Tool Reviews

TokenX
Brian L. Pytlik Zillig, Center for Digital Research in the Humanities
http://libxml1a.unl.edu/cocoon/tokenx/index.php?file=../xml/base.xml

The proliferation of linguistic tools for analysis has opened new avenues for historians working in the digital realm. Textual analysis is the study of newspaper articles, books, laws, oral histories, and other forms of human communication. Textual analysis digital tools better enable historians to decipher language usage, frequency, and significance in the context of discourse, rhetoric, and ideas. These robust digital tools thereby provide numerous possibilities that can inform historical research and communication strategies that can introduce new thinking into the current historiography. Brian Pytlik Zillig at the Center for Digital Research in the Humanities (CDRH) at the University of Nebraska-Lincoln developed TokenX as a powerful tool for analyzing text. While TokenX continues to undergo revision and further development, tools like this one can help historians integrate textual analysis in their research to analyze connections in language and across several texts.
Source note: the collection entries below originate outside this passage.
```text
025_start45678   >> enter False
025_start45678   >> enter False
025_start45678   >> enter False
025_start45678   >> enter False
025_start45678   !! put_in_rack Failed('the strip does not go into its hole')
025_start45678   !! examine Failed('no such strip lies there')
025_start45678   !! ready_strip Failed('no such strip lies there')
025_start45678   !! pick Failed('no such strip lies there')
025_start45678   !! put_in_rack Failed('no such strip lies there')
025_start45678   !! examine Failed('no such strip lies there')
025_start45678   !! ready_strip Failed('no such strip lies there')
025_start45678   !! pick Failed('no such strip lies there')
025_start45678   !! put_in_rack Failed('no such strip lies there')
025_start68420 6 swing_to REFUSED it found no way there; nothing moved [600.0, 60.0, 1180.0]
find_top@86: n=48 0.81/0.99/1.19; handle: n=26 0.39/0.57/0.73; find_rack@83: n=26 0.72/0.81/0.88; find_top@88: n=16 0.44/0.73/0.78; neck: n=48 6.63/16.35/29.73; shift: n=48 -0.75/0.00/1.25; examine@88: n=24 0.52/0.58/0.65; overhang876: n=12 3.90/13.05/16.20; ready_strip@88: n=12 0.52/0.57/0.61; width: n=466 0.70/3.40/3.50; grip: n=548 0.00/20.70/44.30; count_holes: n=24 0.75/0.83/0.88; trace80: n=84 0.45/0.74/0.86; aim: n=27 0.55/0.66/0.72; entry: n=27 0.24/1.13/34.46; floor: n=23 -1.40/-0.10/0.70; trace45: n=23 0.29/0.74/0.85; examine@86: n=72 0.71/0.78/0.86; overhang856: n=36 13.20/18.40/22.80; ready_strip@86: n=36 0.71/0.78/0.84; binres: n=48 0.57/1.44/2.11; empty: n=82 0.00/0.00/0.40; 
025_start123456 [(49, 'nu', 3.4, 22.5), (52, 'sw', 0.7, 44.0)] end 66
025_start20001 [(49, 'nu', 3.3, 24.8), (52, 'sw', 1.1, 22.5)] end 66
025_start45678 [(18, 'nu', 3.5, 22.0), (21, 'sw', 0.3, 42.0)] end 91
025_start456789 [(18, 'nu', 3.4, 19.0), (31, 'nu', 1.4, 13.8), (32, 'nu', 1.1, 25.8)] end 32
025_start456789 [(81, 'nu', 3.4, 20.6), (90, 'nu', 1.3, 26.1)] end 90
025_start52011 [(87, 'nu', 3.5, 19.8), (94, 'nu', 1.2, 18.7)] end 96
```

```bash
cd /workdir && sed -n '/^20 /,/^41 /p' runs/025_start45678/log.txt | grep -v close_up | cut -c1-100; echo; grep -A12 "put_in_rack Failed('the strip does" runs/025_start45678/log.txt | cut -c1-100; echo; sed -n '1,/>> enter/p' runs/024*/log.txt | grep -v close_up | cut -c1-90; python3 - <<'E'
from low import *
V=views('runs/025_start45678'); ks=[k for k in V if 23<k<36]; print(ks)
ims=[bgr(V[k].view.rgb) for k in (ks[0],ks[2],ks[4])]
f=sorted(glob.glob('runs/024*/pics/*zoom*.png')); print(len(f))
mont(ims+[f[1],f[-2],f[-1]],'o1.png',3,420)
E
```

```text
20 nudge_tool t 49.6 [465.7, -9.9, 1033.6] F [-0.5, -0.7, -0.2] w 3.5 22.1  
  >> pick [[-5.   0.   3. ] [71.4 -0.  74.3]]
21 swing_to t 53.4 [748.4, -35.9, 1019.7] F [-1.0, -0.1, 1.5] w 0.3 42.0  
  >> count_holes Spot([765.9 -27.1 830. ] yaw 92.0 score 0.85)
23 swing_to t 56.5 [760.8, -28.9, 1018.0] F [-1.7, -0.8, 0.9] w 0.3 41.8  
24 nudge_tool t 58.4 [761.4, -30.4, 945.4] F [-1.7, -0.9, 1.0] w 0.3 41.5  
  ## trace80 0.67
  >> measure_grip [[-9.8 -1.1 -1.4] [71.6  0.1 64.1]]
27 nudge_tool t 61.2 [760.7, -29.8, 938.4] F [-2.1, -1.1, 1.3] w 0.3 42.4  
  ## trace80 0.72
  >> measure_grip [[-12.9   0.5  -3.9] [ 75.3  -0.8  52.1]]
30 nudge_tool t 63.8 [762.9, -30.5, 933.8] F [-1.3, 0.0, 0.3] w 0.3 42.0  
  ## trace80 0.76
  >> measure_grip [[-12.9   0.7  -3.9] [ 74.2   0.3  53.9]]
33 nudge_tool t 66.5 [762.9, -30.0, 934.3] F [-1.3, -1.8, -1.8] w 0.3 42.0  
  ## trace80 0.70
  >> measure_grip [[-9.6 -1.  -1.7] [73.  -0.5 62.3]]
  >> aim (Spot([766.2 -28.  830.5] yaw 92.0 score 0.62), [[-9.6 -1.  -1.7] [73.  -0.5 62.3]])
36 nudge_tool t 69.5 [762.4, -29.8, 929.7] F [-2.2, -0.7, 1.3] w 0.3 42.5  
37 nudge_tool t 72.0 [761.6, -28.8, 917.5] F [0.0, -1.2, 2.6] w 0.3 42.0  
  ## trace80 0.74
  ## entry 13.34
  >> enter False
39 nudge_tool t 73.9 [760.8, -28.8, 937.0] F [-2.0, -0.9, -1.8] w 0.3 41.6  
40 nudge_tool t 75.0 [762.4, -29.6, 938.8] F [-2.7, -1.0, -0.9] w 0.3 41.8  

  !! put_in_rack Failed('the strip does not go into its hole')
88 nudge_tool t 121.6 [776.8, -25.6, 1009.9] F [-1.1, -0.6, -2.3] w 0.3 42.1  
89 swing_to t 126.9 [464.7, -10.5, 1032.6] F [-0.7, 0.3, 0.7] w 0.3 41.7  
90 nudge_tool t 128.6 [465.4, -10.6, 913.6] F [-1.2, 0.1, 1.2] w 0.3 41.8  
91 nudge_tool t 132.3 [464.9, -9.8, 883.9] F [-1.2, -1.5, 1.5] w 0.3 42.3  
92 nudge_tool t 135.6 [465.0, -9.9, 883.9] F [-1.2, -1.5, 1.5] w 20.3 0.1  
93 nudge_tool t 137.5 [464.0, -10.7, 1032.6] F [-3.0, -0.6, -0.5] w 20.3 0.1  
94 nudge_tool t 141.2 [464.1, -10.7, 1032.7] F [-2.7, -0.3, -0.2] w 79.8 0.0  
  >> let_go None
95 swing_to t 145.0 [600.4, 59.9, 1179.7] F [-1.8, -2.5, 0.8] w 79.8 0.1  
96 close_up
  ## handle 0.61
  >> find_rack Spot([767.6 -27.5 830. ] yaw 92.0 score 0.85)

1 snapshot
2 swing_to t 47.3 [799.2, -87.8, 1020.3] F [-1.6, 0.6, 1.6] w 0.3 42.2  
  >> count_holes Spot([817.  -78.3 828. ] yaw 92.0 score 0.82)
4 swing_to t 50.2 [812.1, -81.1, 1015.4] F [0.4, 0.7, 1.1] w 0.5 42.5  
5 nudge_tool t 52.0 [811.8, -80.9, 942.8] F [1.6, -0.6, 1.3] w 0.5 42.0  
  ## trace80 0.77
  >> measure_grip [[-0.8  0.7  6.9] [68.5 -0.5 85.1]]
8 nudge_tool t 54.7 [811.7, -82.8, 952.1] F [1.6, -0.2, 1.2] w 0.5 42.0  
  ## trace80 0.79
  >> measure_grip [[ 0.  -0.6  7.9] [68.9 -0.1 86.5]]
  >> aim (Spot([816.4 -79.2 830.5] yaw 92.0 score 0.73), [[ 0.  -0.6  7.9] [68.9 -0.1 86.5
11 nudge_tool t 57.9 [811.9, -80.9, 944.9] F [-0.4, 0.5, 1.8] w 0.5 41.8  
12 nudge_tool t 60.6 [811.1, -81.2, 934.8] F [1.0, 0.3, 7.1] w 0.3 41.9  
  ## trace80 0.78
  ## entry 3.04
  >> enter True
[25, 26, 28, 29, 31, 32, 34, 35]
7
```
Accompanying language analysis tools are encoding standards manifest in eXtensible Markup Language (XML), a Text Encoding Initiative (TEI) standard that defines textual elements without compromising the integrity of the original document. Text encoding becomes necessary for making digital representations of original analog materials, a particularly crucial step in digital research for scholars studying eras prior to the proliferation of computers and electronic-born texts. Encoding not only serves to structure sustainable projects but allows for sophisticated analysis of text by a flexible ability to define elements within a document. Furthermore, making texts digital with proper encoding allows more rigorous examination and manipulation of said texts. The more digital texts available for analysis, the better for digital textual analysis tools to articulate and produce visualizations that can create a framework to define, query, and highlight the associations in the record of the past.

TokenX analyzes XML files that can be manually input to the software (assuming the XML document is stored on a server) or built into a digital project, a task accomplished by Pytlik Zillig and CDRH (see, for example, Framing Red Power, William Jennings Bryan and the Railroad, and What Shall be the Character of this Vast Western Territory?). Once a file is "Tokenized," users can generate word clouds, highlight keywords, view keywords in context, create word counts, and a host of other forms of analysis. Newer features currently being integrated into TokenX allow for n-gram analysis and concordance views of text, both of which help deconstruct texts even further by counting phrases containing an n number of words. Word clouds provide a visual depiction of the frequency of words in a document's content. Shown by a variation in font size or color depending on their frequency, the word clouds identify the most crucial words used in a document. Another impressive feature in TokenX's textual analysis rests in being able to view particular words in context. Emphasizing words in their immediate context allows one to visualize that word's usage in several instances within a document. Through such features, researchers and historians can mine the text for information not visible without machine-aid to demonstrate some connective tissue between the text and a historical argument. Textual visualizations allow scholars to glean what a text or corpus of text is narrating about particular themes, people, or events. Certain elements are highlighted and scholars can investigate these texts in numerous ways to determine why particular words or contexts come into focus while others fade in importance. In terms of scholarly communications, the digital presentation provides an accessible way for historians to narrate their argument. TokenX's visualizations provide in-depth insights into word contexts within individual and corpus texts and serve as a method for analyzing the connective tissue within language and across texts in time and place.

Recently, TokenX was integrated into student projects with assistance from Pytlik Zillig. This digital tool has aided the students in crafting original historical arguments by highlighting language and word trends. The students first transcribed each of the historical documents used as their source base. Transcribing textual documents into a digital form also provides the historian a deeper familiarity with the document's content, context, and type of discourse. With a significant corpus of documents made digital users can investigate different keywords and perform the other functions of analysis offered by the tool. Having TokenX integrated into digital projects enable the authors of those projects to make their argument interactive rather than static screen captures of visualizations. The integration of TokenX into digital projects requires you to work through Pytlik Zillig to "Tokenize" the documents and host the material on a server, thus limiting the design capabilities of TokenX. However, the design limitation does not detract from the usefulness of the analysis tool and the value it adds to digital scholarship.

Historians and history instructors will find textual analysis tools, like TokenX, critical for piecing together and visually demonstrating historical analysis to students and colleagues alike.